This is an automatically translated article.
Vitamin C plays an important role in the growth and health of the body. This resistance-boosting nutrient is abundant in vegetables and fruits, however, they are easily lost if not careful during storage and processing.
According to Dr. Dr. Tran Thi Minh Hanh - Deputy Director of the Nutrition Center of Ho Chi Minh City, vitamin C is found in many citrus fruits, tangerines, sweet red peppers, sweet green peppers, strawberries, tomatoes, guava, broccoli, potatoes. Sweet potatoes, potatoes... Among vitamins, vitamin C is the most easily lost and "volatile" type when exposed to sunlight, air, and high temperature. Here are some tips to help housewives effectively conserve and avoid losing vitamin C in vegetables.
Avoid sunlight
Sunlight is the agent that causes vegetables to wilt quickly and lose water, leading to vitamin C loss. Therefore, vitamin C-rich foods should be stored in a cold, humid environment, avoiding exposure to the sun or in high temperature environment. Ideally, purchased fruits and vegetables should be used within the same day.
The more you cut it, the more you lose
Do not cut / cut vegetables into small pieces and then wash them, because this makes vitamin C easier to disappear. Similarly, should limit chopping, crushing vegetables when processing; do not let food press against each other to cause crushing; When washing, also have to be gentle. Chopped vegetables and tubers will release enzymes that allow oxygen from the air to penetrate and destroy vitamin C. You can keep the shape of green vegetables when boiled or cut into large pieces. Note, do not soak vegetables and fruits for too long because vitamin C is very soluble in water.
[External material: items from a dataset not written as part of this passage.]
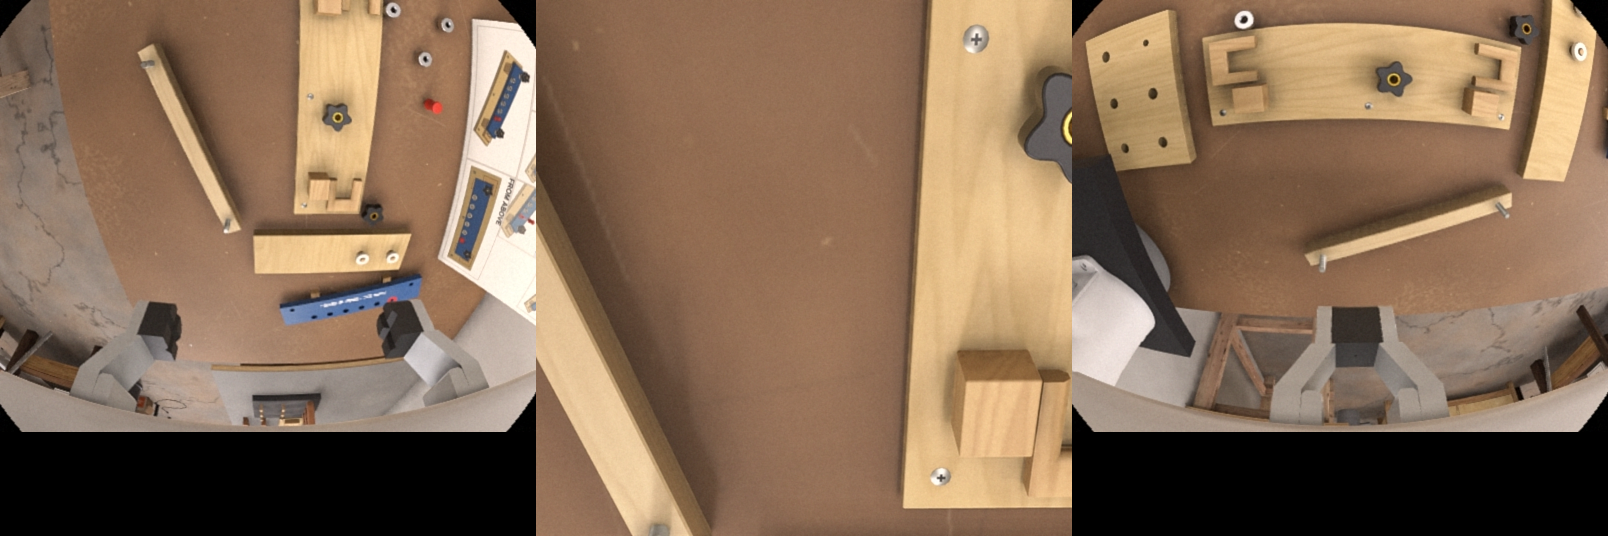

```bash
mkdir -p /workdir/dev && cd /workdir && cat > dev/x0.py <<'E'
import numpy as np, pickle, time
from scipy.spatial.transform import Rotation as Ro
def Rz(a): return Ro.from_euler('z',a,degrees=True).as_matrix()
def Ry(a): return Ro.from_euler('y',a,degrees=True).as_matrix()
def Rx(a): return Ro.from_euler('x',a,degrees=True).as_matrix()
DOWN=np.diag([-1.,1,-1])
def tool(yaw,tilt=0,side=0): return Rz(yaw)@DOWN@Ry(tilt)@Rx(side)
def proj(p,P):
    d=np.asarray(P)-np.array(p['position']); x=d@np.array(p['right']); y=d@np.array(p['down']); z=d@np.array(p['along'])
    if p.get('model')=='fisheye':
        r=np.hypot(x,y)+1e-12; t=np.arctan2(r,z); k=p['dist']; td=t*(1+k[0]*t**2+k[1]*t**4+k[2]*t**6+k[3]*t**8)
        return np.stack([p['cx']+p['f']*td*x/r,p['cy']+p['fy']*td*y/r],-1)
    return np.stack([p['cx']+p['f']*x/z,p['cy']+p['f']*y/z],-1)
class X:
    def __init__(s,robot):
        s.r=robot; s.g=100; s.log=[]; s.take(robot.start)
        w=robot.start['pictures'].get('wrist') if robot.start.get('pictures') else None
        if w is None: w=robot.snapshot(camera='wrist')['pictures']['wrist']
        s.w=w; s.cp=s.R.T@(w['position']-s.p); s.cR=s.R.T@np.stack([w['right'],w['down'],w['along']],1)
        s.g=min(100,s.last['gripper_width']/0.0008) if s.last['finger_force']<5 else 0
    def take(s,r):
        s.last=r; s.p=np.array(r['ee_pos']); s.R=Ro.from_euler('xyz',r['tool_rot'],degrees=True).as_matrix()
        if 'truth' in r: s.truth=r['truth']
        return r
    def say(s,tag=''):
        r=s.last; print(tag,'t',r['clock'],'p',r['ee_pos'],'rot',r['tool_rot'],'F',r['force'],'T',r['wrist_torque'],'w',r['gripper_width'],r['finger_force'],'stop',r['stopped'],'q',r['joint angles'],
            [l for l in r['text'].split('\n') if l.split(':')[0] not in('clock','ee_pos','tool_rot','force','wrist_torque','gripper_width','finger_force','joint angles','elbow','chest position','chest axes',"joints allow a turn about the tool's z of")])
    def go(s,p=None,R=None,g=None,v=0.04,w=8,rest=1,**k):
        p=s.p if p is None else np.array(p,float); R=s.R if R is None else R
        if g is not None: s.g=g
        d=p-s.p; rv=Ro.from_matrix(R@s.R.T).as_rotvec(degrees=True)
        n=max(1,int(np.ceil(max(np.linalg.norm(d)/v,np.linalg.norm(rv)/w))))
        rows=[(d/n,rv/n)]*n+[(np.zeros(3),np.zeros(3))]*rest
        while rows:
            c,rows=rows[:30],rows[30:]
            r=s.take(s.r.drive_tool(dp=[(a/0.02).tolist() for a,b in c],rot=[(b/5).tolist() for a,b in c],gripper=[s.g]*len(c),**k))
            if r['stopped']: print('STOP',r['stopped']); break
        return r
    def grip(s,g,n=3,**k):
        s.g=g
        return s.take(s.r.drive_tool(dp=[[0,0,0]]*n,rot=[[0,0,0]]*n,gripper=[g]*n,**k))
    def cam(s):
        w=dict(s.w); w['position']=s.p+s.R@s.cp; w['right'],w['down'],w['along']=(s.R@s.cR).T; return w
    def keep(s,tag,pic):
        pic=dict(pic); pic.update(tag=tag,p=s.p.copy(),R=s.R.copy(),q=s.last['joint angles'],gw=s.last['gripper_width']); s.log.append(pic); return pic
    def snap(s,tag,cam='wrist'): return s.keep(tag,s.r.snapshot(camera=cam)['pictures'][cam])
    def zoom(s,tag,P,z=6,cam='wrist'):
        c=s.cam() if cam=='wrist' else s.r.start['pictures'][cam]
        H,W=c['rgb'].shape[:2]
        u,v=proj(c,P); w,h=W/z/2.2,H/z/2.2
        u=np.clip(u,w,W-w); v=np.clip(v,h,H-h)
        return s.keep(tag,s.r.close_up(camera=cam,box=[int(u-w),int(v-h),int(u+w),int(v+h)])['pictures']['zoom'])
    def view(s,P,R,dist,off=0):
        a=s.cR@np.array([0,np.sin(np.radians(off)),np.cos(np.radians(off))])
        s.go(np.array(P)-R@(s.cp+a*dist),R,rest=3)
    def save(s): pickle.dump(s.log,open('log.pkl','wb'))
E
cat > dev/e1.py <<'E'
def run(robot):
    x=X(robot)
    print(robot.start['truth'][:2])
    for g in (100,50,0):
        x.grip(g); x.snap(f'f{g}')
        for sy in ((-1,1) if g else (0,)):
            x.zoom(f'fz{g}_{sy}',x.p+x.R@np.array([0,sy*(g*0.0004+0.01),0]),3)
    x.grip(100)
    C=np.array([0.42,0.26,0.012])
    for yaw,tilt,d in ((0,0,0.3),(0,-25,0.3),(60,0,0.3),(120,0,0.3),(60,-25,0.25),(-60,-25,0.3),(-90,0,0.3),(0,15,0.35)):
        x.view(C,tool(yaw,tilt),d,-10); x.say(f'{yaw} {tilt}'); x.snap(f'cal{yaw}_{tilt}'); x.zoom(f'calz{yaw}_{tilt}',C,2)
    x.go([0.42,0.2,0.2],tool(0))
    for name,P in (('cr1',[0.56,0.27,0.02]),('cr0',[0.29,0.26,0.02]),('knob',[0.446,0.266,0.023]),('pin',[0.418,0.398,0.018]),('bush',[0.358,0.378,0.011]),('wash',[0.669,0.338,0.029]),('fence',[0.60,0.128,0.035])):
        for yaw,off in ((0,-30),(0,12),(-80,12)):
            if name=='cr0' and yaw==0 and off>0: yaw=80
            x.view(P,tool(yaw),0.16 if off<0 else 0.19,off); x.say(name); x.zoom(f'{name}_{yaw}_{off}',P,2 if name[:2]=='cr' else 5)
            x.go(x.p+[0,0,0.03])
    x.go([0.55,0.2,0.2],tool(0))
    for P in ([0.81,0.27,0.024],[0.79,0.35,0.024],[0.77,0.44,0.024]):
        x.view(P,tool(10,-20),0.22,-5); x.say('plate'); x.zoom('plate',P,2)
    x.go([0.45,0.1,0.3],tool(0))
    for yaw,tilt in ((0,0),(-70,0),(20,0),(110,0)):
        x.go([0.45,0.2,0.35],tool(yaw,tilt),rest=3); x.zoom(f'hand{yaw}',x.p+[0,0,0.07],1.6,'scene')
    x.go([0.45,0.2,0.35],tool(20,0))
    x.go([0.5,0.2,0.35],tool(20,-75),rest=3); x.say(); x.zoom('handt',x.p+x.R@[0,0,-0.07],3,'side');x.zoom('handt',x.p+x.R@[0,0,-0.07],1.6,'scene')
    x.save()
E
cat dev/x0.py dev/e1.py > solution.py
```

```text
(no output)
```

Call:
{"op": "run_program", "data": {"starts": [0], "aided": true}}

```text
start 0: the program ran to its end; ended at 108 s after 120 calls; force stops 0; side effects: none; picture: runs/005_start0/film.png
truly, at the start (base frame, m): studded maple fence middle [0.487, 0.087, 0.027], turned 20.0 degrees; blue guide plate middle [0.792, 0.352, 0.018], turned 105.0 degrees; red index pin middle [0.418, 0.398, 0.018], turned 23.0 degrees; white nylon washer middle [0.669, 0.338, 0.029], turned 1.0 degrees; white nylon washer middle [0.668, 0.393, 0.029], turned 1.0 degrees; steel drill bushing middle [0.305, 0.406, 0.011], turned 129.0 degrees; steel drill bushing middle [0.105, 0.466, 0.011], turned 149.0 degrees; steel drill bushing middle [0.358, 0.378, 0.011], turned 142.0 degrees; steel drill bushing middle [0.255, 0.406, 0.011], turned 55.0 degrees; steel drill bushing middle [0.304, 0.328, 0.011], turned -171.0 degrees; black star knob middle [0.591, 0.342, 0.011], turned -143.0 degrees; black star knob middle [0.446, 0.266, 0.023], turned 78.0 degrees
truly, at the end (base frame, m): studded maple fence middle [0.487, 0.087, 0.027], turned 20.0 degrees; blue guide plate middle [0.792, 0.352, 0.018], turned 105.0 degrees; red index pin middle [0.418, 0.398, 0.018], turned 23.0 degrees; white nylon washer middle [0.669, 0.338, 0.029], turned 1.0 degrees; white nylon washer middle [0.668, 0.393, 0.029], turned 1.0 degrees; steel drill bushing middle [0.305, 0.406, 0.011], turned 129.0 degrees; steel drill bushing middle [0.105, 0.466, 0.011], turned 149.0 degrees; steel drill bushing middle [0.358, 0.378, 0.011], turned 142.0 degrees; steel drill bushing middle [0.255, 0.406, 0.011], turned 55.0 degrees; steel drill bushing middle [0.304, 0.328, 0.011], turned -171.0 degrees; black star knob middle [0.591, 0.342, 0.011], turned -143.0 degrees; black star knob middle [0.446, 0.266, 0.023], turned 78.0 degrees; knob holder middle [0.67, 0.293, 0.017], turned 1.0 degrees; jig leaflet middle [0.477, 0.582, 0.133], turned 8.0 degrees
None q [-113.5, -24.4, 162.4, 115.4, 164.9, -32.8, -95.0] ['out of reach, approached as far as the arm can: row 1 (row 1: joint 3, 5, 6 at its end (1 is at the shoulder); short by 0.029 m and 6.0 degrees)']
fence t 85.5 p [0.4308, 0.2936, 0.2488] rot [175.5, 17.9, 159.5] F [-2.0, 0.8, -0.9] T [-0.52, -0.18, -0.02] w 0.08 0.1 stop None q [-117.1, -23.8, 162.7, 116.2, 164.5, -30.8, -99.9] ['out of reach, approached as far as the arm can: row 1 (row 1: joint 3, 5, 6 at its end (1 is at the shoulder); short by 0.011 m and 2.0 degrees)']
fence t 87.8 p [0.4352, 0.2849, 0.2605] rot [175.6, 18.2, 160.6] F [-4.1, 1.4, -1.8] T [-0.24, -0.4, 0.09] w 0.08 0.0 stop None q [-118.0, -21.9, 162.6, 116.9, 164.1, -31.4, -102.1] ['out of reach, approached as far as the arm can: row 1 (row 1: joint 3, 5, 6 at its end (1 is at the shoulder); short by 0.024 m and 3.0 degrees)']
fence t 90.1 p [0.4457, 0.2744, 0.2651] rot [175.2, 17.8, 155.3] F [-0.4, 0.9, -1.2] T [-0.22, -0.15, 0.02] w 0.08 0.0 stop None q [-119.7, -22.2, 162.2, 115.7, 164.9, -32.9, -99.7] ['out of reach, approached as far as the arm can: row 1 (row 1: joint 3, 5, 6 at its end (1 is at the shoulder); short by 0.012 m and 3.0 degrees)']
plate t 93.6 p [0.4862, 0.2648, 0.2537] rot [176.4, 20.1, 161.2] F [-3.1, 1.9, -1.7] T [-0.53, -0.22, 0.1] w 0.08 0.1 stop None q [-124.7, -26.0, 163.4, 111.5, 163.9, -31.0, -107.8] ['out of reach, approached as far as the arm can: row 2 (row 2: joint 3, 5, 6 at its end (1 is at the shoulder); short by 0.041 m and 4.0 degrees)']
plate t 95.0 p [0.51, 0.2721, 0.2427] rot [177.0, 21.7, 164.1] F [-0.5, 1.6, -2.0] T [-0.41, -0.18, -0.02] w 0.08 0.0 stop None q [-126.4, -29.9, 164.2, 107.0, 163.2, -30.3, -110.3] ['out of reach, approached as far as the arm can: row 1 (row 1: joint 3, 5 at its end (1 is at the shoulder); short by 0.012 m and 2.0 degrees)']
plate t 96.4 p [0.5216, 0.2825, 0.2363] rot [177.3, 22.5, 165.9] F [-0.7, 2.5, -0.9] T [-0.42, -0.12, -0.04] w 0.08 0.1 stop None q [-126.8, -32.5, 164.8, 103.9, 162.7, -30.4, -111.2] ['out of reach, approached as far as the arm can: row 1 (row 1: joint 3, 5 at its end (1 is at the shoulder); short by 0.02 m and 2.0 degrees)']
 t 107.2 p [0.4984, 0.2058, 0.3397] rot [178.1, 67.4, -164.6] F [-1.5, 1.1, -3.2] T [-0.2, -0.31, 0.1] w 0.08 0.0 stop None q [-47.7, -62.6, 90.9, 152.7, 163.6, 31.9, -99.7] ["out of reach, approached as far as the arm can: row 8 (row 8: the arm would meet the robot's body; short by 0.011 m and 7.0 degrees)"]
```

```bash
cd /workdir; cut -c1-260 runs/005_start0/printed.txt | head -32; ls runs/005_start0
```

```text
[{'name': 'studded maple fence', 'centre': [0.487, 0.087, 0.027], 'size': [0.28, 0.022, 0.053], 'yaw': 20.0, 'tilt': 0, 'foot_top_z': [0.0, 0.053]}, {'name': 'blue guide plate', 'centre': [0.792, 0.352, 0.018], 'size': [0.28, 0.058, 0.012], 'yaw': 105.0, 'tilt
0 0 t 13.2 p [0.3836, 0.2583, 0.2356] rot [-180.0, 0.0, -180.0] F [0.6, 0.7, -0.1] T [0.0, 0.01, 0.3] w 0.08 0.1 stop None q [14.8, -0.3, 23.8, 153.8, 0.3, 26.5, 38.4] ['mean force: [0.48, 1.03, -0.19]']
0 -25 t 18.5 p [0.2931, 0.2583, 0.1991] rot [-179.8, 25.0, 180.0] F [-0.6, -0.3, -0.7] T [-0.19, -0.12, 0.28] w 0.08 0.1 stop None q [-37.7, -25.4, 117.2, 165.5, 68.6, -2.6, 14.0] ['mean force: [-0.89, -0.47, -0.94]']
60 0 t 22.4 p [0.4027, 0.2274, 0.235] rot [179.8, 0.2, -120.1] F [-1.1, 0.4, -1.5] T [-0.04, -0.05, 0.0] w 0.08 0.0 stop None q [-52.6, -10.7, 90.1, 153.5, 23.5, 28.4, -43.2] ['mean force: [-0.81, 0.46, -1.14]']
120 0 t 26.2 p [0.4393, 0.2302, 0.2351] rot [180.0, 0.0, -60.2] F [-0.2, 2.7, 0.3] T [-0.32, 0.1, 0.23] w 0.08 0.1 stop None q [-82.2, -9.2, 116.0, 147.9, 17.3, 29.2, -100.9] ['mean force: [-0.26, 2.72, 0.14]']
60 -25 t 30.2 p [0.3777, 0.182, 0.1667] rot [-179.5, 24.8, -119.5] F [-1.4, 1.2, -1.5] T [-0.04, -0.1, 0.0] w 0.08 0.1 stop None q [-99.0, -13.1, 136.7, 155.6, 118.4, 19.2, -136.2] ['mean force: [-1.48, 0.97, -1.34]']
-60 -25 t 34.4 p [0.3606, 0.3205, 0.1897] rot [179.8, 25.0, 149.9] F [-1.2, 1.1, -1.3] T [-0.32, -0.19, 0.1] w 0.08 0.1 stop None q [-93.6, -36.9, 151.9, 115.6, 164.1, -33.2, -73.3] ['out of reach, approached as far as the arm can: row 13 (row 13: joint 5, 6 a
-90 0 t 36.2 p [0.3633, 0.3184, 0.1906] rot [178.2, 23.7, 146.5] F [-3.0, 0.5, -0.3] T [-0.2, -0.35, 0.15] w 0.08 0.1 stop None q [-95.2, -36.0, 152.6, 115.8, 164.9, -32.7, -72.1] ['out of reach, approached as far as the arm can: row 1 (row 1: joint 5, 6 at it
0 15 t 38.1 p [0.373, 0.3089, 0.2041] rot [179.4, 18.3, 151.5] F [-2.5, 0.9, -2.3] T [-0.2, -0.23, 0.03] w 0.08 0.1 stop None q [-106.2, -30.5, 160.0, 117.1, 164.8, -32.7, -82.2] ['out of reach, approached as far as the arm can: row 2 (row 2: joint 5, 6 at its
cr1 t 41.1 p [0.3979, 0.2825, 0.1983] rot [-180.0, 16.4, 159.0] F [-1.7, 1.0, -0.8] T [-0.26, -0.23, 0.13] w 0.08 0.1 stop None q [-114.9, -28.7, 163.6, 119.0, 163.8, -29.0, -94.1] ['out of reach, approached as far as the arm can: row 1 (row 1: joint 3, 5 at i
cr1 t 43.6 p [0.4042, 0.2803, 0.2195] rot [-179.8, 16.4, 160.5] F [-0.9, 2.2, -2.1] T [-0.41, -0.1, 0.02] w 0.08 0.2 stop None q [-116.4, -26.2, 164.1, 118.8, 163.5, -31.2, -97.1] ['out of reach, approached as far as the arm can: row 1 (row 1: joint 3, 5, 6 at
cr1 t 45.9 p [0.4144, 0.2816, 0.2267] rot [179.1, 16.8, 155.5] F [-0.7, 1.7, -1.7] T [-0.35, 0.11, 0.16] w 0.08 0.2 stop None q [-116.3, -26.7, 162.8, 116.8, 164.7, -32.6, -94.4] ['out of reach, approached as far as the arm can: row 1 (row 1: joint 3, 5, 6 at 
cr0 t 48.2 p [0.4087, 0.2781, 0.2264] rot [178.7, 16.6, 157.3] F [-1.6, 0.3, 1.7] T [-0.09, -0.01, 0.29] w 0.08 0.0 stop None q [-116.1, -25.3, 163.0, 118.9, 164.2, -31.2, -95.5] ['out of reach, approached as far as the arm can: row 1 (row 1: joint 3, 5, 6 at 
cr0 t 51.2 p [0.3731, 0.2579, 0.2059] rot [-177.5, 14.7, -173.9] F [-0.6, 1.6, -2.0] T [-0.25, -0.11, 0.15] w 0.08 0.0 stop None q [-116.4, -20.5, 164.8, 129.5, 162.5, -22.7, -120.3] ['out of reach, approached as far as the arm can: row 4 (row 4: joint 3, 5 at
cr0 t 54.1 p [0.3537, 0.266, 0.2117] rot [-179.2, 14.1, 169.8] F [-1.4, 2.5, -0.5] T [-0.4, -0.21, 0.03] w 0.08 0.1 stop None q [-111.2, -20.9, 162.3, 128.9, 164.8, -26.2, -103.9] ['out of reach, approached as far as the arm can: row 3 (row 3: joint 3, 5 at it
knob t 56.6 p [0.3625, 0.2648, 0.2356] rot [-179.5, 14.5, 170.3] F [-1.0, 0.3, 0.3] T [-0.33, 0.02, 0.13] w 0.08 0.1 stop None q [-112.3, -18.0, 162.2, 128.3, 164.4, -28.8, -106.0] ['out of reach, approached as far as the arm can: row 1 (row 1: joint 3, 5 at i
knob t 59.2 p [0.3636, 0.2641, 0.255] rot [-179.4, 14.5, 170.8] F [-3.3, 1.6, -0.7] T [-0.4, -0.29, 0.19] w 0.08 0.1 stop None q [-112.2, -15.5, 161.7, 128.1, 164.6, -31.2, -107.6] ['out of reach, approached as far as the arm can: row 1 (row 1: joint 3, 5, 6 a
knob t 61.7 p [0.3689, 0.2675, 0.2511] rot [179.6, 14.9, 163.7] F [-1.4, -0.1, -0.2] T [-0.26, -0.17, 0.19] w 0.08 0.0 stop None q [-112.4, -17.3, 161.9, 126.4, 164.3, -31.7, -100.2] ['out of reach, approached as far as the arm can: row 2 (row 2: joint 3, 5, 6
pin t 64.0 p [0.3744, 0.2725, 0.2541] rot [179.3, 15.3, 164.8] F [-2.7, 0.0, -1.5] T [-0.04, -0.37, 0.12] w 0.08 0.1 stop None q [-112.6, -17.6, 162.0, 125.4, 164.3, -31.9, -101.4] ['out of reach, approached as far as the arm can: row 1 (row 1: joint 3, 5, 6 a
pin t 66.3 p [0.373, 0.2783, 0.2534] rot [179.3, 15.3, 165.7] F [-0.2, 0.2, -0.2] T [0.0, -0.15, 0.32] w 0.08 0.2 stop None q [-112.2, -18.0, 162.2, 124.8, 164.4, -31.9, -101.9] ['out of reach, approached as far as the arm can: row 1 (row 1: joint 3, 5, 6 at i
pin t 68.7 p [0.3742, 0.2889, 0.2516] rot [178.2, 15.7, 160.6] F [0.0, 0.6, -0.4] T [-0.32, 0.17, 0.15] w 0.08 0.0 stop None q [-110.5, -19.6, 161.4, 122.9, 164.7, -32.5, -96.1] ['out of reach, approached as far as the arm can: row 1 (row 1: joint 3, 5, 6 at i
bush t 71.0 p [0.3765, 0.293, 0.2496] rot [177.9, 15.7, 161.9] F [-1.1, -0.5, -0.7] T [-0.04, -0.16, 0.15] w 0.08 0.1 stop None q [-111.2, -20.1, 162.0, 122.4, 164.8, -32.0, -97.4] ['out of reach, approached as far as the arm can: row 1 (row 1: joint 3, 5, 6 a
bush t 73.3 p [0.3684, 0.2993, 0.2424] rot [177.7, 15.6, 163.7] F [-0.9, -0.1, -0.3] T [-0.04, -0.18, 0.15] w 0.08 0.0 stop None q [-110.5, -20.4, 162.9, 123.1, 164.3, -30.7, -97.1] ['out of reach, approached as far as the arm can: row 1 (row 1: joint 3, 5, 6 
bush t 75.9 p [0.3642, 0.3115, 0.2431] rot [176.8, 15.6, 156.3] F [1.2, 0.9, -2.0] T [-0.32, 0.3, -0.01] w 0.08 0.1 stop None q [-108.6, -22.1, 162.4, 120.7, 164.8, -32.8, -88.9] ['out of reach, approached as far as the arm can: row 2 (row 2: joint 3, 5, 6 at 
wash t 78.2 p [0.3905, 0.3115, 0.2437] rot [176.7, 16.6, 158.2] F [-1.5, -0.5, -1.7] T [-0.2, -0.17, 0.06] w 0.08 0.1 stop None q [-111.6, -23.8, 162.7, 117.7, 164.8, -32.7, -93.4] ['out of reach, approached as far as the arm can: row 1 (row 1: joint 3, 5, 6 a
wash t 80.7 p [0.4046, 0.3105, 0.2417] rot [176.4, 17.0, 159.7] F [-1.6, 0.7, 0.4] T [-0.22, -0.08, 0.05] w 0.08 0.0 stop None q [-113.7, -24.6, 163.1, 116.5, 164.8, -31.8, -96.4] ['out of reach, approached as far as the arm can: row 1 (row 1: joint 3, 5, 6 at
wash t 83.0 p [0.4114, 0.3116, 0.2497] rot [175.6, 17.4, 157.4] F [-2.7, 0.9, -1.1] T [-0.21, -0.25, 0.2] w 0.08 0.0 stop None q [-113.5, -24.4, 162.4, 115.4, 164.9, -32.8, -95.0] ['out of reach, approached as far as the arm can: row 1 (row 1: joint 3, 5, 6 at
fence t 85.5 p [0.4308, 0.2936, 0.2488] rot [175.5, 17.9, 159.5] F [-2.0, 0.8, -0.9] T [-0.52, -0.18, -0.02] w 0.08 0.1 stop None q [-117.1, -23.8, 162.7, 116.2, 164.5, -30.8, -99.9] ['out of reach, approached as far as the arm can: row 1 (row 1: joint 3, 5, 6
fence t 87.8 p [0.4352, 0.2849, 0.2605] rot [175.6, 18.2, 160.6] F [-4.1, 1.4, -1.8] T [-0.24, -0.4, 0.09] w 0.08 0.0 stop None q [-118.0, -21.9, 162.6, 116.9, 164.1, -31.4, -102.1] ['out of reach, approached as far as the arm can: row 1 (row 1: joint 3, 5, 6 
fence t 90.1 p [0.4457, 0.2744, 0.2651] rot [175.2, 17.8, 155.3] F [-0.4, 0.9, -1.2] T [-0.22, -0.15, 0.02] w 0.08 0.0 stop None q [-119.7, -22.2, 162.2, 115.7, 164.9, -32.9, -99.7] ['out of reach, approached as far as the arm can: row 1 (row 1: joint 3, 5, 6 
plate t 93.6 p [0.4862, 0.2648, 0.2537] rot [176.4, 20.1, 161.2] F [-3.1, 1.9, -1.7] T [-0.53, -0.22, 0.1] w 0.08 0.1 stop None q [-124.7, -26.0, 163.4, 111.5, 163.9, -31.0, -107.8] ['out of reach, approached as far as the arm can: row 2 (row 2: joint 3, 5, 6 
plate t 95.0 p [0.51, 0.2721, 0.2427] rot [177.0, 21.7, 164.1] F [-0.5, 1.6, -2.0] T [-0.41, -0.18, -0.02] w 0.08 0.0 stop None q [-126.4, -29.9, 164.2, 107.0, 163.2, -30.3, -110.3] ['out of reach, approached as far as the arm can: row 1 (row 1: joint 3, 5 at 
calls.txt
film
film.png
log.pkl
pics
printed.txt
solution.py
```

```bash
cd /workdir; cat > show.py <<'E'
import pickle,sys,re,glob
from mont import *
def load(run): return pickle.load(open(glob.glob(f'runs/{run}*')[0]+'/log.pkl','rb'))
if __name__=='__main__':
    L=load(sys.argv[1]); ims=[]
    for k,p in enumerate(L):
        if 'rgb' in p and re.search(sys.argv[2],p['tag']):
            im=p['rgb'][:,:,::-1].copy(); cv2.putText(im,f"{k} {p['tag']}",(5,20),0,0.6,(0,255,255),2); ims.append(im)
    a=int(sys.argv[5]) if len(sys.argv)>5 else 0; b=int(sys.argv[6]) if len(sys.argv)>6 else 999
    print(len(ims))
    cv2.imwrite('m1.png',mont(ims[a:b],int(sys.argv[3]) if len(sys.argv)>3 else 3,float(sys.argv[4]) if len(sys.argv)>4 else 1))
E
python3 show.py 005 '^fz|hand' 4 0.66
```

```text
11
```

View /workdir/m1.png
Limit cooking at high temperatures
The higher the temperature, the easier it is to lose vitamin C, so it is necessary to limit cooking vegetables and tubers at high temperatures. Instead, it should be steamed, boiled with a little water or microwaved for a short time. Only add vegetables and tubers to cook when the water is boiling, when the food is cooked, turn off the stove immediately, limiting the cooking time. In addition, vitamin C is very water soluble, so when cooking should not add too much water. In particular, when processing, the lid should be tightly closed to limit dehydration and loss of vitamin C.
Eat after processing
Food should be used immediately after processing because the longer it is left, the higher the amount of vitamin C in the dish. will decrease. Do not cook dishes with vegetables and fruits containing vitamin C for the whole day, but only cook for each meal. The more times you reheat, the more vitamin C will be lost. Fruit and vegetables should be eaten immediately after peeling, and the processed juice should be stored in the refrigerator for no more than 2-3 days. Some fruits and tubers can be eaten, processed with the whole skin on, will keep vitamin C better, but need to ensure hygiene.
Choose good food
Crushed and crushed foods will lose more vitamin C. Therefore, it is advisable to choose foods that are intact, fresh, and naturally ripe (naturally ripe fruit contains more vitamin C than pressed ripe fruit). If possible, should use fresh vegetables and fruits, eaten raw, not processed to ensure the least amount of vitamin C loss.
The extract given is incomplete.